Pegue o acaso qualquer um dos poemas do livro e perceberá, enquanto leitor, isso que falei acima. São poemas sobre as várias faces da morte, como “feudo”, o primeiro do livro:

o que resta –

a borda

do precipício

 

palavras mortas

e lábios impuros

 

deixa tua mão migrar

deixa ela colocar

no atrium

do martírio

 

a voz de teu morto

que te corta a jugular

e depõe teus olhos

na escuridão

 

A partir deste primeiro poema, Elmano expõe seu testamento poético sobre a morte. Em “fênix fendida” pergunta quem está por perto dos mortos, “emparedado pela vigília da cidade”. Em “pacto” é cruelmente sincero: “os mortos não-mortos não choram// vestidos de cinzas nos olhos/repartem do morto/ a carne”. Em “pós-escrito” diz que para enganar a morte só se entregando ao diabo. Em “ato contínuo” vê a morte no espelho. Em “Sanhauá” fala da morte-viva do rio. Em “verão”, mostra que “estamos mortos/ confinados em livros/ que se voltam contra nos”. Em “e o triunfo” a morte chega através do sexo. Em “do náufrago”, a morte é desalentadora, de corações outrora apaixonados, hoje reféns apenas da bebida.

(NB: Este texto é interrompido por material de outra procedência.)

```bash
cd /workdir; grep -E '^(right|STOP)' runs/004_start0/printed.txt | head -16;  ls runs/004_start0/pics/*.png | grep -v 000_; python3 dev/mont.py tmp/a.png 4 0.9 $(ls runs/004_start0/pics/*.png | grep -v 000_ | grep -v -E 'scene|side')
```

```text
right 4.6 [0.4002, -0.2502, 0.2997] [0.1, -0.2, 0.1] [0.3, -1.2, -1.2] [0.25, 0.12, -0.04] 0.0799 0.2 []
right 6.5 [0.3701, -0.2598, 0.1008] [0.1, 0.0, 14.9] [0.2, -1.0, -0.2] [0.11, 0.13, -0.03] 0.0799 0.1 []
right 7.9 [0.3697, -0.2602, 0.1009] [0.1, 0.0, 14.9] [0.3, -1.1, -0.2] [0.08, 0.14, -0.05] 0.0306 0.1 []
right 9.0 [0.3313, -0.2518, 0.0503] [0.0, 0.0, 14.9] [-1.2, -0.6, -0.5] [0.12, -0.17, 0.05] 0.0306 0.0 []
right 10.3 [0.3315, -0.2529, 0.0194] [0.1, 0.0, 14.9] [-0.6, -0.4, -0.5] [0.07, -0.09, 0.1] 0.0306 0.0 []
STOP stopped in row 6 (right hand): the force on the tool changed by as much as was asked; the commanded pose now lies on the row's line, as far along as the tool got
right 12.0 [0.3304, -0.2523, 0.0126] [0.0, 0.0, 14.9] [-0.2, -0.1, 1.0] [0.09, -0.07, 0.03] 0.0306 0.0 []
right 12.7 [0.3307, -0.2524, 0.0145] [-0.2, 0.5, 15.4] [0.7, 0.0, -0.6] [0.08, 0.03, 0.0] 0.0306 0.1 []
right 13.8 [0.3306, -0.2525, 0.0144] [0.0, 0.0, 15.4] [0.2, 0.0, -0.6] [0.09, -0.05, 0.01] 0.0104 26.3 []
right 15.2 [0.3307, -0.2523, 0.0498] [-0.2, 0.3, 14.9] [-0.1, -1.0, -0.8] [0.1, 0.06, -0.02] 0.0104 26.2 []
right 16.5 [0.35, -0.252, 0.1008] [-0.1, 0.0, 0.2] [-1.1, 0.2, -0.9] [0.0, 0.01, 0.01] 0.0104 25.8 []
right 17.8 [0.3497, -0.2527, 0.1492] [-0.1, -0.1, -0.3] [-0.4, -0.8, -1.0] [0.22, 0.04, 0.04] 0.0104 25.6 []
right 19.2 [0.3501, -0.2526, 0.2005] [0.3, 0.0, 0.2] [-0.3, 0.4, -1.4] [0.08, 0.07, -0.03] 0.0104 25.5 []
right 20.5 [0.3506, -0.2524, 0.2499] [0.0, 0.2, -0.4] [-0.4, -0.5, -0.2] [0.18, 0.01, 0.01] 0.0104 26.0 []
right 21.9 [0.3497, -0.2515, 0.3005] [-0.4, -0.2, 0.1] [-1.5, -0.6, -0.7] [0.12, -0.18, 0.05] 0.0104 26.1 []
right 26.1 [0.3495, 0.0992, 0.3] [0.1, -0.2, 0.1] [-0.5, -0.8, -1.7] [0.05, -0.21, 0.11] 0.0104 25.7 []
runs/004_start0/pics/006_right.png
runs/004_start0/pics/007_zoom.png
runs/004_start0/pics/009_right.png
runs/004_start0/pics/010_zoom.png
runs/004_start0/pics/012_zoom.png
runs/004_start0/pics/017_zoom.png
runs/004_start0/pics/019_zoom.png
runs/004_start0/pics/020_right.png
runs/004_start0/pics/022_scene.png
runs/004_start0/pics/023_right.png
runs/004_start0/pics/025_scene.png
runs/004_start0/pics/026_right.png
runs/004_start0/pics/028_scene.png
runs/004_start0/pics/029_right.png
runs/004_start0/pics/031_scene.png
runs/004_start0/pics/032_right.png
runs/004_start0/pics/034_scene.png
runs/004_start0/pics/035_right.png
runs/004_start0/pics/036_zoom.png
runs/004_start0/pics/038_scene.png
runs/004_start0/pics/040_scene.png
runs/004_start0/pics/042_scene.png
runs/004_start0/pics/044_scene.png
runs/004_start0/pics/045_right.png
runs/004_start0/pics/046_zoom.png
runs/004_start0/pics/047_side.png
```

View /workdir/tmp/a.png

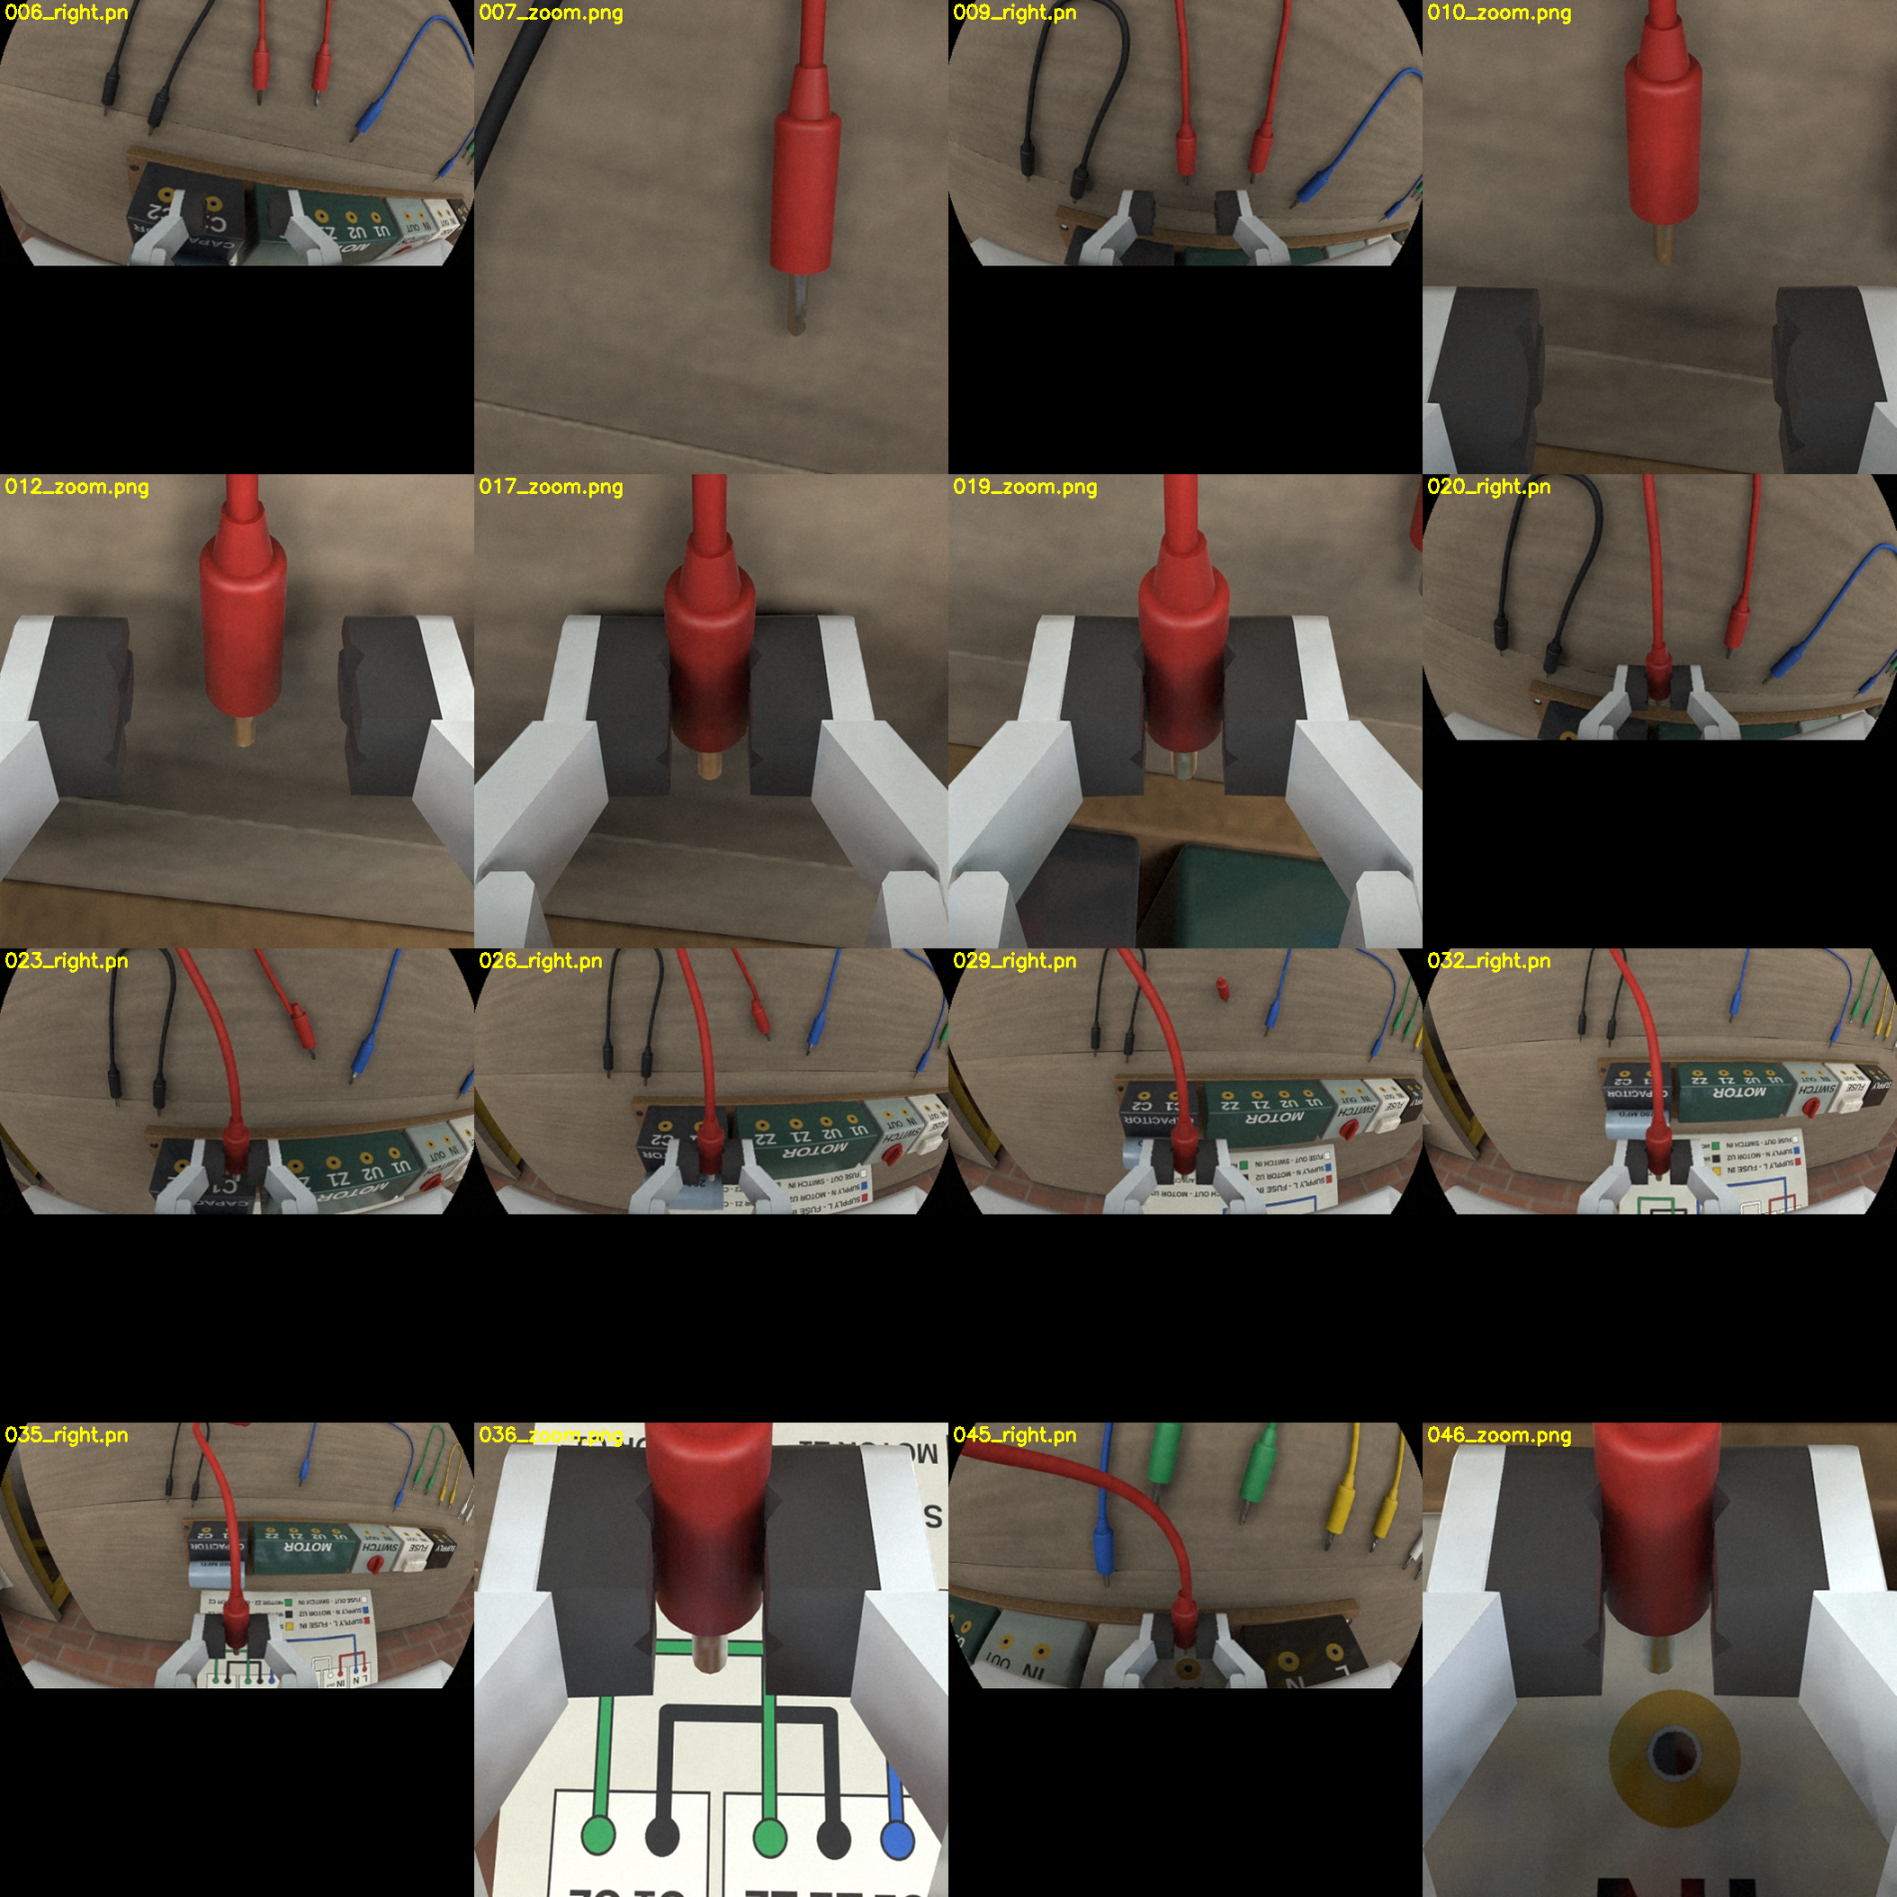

Há poemas para todas as mortes. Físicas, espirituais, líricas, dramáticas, trágicas, sem medo de viver poesia. Elmano tem um estilo próprio de fazer poesia. Um estilo que a gente lê com um sorriso de medo nos lábios, tal a graciosidade mórbida de alguns poemas. Os poemas de seu livro de estreia vêm todos acompanhados de epígrafes de nomes célebres da literatura e da história, sobre os temas enfocados. Há poemas curtos e longos no livro, há homenagem a Augusto dos Anjos em mais de uma oportunidade, como neste “deserção”:

 

semeio

em teus cabelos

meu medo

 

na tua boca

o escarro corrompido

de augusto

 

e no teu clã imemorial

os mares calcinados de Júpiter

 

Guimarães Rosa falou que a morte é para quem morre. Ouso discordar do mestre mineiro. A morte é também para quem vive. Basta ler os poemas de Elmano Menezes e conhecer os vários tipos de mortes que existem em nossa vida.

 

Linaldo Guedes é poeta, jornalista e editor. Com 11 livros publicados e textos em mais de trinta obras nos mais diversos gêneros, é membro-fundador da Academia Cajazeirense de Artes e Letras (Acal), mestre em Ciências da Religião e editor na Arribaçã Editora. Reside em Cajazeiras, Alto Sertão da Paraíba, e nasceu em 1968.